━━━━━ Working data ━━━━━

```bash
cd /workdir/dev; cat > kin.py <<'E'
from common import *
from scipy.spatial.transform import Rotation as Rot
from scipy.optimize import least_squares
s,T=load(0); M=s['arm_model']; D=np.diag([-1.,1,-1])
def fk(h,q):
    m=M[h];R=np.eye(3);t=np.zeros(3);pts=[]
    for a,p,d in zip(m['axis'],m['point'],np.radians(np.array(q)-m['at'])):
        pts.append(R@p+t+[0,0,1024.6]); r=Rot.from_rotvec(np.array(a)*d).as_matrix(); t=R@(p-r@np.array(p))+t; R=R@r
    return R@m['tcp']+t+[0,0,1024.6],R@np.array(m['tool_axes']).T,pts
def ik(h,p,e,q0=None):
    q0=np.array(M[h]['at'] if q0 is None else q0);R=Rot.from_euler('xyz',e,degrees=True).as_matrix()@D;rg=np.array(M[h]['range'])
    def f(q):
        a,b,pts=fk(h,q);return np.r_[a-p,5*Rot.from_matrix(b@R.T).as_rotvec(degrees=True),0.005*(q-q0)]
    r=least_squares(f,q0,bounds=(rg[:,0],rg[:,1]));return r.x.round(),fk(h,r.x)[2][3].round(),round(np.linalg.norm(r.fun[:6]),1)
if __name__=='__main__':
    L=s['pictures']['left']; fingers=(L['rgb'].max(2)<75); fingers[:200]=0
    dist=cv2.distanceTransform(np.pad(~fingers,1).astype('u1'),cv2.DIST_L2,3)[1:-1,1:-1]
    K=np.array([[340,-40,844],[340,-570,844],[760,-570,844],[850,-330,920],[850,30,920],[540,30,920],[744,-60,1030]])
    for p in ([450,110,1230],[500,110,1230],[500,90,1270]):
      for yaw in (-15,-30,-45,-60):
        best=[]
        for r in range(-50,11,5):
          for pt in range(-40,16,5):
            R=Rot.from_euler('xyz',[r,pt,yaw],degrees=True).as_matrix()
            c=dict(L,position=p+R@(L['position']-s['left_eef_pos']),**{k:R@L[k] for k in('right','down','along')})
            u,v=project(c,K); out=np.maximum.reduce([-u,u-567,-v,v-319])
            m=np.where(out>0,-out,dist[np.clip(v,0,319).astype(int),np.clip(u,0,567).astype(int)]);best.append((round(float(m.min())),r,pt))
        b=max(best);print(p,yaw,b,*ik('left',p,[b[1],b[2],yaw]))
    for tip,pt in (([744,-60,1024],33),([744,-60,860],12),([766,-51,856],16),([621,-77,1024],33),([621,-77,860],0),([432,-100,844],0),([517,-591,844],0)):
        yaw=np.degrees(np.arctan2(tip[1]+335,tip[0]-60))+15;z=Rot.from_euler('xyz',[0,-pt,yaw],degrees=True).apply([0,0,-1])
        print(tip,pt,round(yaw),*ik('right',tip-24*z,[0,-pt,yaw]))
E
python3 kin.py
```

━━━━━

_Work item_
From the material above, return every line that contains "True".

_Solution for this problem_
    q0=np.array(M[h]['at'] if q0 is None else q0);R=Rot.from_euler('xyz',e,degrees=True).as_matrix()@D;rg=np.array(M[h]['range'])
        a,b,pts=fk(h,q);return np.r_[a-p,5*Rot.from_matrix(b@R.T).as_rotvec(degrees=True),0.005*(q-q0)]
            R=Rot.from_euler('xyz',[r,pt,yaw],degrees=True).as_matrix()
        yaw=np.degrees(np.arctan2(tip[1]+335,tip[0]-60))+15;z=Rot.from_euler('xyz',[0,-pt,yaw],degrees=True).apply([0,0,-1])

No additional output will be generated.